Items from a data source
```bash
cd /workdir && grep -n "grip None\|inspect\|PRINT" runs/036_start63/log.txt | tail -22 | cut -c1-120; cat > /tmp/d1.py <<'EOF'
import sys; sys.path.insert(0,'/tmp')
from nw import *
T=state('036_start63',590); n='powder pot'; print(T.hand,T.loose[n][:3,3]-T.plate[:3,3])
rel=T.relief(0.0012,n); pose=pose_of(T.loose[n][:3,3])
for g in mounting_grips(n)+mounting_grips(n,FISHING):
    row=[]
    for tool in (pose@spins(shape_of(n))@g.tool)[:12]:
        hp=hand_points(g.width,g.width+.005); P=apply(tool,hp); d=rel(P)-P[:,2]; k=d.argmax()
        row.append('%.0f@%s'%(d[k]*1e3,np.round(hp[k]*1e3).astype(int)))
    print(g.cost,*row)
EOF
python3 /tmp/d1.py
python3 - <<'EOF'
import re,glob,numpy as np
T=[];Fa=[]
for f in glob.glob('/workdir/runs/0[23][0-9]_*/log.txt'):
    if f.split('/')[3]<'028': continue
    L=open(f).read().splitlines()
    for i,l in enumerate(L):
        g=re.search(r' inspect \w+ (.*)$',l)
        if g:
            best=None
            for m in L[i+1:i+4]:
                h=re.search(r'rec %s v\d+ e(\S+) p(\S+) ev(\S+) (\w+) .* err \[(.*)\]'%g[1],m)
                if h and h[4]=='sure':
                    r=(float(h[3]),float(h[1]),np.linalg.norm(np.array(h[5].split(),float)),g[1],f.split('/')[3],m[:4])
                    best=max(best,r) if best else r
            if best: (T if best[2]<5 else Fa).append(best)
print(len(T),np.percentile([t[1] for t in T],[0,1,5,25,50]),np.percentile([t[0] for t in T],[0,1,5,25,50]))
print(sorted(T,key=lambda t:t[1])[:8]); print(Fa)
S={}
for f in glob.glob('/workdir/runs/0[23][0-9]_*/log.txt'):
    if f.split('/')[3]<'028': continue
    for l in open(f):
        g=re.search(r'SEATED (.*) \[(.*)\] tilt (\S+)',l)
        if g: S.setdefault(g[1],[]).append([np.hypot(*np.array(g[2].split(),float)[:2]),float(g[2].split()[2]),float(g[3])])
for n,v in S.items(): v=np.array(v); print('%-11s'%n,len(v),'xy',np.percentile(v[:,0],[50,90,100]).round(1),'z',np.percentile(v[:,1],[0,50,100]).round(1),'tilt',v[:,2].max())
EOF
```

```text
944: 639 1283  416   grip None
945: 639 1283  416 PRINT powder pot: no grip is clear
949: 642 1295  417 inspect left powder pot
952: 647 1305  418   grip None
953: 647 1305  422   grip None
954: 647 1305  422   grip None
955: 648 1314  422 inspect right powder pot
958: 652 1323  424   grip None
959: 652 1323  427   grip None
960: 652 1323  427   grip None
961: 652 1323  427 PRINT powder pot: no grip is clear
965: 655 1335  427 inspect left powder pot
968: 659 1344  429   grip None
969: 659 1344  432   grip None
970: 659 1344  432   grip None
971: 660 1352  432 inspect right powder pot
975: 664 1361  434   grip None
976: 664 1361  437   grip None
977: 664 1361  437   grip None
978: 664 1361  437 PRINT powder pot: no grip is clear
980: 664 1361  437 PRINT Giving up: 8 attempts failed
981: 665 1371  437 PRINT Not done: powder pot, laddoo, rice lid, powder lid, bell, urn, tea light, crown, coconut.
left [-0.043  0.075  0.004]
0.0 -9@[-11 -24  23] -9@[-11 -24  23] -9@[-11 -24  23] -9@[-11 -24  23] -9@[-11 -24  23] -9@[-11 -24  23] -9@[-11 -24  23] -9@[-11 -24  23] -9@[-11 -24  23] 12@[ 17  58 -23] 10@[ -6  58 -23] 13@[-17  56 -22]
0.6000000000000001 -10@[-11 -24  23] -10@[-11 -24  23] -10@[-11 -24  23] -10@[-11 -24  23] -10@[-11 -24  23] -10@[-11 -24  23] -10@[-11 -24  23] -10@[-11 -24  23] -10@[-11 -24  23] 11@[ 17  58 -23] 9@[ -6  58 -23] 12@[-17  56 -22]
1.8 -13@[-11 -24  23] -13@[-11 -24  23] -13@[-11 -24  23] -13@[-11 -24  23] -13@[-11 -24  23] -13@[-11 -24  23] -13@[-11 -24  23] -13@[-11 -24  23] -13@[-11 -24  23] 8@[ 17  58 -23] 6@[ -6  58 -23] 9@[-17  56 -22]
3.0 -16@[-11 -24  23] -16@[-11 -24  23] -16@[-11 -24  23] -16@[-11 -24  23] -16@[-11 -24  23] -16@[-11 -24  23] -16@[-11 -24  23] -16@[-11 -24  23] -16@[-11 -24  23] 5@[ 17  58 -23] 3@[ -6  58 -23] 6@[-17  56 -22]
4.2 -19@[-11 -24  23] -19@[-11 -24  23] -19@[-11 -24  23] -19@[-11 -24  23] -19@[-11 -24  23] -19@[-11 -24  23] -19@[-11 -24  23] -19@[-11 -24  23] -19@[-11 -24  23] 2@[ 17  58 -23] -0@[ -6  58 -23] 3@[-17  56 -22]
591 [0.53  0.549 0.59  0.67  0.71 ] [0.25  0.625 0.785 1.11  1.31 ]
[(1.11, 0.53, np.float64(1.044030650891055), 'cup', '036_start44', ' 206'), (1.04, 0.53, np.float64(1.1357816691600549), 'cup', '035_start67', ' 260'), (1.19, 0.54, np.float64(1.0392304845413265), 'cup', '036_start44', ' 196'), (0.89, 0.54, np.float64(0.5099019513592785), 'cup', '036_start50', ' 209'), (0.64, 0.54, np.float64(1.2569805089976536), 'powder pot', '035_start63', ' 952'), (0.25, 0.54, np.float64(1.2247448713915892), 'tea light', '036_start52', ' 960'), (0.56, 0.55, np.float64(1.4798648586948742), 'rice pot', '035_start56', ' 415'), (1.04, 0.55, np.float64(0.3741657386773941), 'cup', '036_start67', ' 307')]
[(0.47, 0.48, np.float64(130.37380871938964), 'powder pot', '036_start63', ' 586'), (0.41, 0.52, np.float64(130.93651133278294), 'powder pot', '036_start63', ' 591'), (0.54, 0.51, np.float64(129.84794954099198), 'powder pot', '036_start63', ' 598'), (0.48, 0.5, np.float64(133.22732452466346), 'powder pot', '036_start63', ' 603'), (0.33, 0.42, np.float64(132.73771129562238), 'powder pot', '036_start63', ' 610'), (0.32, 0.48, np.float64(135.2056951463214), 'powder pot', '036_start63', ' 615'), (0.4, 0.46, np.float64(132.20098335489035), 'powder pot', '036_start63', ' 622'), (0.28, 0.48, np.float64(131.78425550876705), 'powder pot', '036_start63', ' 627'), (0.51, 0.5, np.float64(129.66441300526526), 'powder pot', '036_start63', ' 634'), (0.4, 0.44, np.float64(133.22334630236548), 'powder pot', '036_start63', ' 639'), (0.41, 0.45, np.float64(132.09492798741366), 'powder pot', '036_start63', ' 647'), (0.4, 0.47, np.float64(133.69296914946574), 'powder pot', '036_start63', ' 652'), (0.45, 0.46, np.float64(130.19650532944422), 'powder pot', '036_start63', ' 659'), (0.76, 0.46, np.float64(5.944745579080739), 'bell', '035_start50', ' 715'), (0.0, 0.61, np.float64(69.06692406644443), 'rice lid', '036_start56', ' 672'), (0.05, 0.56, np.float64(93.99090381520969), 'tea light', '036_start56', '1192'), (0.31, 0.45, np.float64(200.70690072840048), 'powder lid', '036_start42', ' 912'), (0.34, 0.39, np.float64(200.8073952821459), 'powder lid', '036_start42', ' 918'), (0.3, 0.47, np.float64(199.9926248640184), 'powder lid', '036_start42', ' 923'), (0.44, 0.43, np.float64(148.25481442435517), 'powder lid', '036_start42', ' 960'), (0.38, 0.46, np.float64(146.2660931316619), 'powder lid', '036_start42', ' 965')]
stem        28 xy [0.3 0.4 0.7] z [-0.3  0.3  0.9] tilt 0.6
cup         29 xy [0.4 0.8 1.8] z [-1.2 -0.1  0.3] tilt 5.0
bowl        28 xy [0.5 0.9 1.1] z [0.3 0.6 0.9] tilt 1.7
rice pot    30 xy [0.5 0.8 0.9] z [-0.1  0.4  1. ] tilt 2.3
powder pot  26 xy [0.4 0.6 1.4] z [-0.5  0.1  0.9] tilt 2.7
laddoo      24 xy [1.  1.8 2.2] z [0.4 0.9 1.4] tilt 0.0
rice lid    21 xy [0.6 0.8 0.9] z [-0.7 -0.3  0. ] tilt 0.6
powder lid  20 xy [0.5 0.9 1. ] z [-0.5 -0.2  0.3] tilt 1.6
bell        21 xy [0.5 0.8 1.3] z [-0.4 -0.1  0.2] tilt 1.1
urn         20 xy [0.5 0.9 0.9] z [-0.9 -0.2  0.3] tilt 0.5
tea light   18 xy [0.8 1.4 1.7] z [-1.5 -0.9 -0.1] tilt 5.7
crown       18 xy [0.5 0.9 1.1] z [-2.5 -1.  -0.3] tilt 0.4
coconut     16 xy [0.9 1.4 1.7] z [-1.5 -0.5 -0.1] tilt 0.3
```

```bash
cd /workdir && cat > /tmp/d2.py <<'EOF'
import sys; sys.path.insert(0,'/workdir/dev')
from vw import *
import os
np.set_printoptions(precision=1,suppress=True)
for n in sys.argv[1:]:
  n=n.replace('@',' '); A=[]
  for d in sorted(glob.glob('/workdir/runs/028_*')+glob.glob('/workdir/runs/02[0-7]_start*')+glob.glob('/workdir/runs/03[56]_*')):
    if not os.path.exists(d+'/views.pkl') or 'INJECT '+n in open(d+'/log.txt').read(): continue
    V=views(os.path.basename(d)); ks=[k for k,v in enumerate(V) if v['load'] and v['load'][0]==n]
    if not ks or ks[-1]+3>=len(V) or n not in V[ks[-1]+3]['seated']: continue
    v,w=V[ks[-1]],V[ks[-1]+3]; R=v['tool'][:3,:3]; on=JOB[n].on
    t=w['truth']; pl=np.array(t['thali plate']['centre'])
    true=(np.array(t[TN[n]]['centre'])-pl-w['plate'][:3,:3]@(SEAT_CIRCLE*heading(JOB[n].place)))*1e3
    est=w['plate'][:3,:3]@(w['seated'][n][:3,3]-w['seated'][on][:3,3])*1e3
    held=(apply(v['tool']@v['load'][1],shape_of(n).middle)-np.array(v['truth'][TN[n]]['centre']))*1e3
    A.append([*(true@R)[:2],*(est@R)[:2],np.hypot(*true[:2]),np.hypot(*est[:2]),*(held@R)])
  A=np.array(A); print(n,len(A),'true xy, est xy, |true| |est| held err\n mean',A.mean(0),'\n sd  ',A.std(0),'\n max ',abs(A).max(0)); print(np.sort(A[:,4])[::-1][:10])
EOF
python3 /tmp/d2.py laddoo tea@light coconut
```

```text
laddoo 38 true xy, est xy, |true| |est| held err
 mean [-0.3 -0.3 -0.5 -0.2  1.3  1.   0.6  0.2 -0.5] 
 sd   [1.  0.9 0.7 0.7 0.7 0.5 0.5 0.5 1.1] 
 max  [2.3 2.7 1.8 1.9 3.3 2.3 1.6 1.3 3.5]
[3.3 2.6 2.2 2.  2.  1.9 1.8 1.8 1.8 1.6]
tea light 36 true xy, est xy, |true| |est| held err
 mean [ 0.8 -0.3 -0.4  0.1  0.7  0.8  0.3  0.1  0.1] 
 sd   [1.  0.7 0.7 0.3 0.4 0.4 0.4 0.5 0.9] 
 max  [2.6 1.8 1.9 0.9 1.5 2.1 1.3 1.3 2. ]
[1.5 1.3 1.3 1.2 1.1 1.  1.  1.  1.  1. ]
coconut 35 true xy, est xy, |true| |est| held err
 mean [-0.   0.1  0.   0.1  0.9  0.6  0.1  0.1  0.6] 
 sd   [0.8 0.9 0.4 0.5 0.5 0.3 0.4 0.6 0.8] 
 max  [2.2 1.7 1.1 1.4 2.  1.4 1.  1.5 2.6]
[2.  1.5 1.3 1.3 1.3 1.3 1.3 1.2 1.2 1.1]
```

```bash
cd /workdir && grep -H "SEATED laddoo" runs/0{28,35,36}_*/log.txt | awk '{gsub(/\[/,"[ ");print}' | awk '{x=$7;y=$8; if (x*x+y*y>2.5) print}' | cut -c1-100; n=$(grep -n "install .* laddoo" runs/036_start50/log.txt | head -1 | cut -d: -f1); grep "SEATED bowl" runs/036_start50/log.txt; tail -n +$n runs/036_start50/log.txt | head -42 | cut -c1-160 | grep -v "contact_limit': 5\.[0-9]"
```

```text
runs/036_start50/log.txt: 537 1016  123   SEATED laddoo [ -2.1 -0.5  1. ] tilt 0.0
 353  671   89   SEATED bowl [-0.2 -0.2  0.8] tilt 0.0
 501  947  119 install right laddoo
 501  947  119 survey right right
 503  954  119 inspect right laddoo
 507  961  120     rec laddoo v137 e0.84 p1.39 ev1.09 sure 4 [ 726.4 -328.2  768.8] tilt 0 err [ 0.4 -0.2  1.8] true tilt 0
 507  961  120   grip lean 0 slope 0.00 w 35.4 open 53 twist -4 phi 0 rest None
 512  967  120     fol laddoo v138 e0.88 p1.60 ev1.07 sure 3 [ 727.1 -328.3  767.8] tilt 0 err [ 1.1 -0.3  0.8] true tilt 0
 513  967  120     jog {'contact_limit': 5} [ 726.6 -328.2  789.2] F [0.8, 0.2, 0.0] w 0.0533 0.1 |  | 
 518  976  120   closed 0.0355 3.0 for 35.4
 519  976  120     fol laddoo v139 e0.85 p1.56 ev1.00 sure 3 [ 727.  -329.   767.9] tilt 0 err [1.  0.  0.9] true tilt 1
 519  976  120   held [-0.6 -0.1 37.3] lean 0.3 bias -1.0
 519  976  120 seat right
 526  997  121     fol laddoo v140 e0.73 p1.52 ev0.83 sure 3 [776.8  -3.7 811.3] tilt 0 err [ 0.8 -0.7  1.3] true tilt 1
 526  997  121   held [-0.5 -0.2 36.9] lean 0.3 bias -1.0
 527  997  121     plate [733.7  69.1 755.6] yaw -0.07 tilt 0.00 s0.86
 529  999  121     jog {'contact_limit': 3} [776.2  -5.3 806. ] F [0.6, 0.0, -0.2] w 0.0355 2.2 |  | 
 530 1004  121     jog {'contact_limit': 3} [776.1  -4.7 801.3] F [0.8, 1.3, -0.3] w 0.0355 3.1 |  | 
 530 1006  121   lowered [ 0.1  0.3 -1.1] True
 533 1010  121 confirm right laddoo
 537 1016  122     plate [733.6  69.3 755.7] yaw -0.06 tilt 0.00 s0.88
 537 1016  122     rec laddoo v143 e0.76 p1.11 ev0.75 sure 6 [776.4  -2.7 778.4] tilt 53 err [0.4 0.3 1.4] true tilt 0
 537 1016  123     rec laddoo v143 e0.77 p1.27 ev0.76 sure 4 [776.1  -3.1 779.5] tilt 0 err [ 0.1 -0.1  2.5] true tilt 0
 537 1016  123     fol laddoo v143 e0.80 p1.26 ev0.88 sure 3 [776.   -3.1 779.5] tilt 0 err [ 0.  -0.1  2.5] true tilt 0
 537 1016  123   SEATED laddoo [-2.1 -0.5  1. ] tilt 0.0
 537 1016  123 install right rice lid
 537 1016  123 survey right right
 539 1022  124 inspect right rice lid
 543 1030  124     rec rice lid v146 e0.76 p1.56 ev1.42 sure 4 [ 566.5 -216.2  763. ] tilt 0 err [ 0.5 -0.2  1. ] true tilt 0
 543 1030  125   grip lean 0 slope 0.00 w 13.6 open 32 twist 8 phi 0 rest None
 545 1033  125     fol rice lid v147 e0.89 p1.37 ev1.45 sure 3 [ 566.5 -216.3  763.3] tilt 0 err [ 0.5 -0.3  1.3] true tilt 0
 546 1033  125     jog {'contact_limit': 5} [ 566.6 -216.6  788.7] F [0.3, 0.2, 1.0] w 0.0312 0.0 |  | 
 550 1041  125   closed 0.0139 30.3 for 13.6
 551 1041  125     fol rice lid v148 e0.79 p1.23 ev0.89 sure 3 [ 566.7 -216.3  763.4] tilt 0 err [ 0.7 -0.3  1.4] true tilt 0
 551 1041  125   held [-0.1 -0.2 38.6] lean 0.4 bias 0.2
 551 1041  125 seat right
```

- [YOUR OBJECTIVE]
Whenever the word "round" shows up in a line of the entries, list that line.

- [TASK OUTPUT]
        row.append('%.0f@%s'%(d[k]*1e3,np.round(hp[k]*1e3).astype(int)))
for n,v in S.items(): v=np.array(v); print('%-11s'%n,len(v),'xy',np.percentile(v[:,0],[50,90,100]).round(1),'z',np.percentile(v[:,1],[0,50,100]).round(1),'tilt',v[:,2].max())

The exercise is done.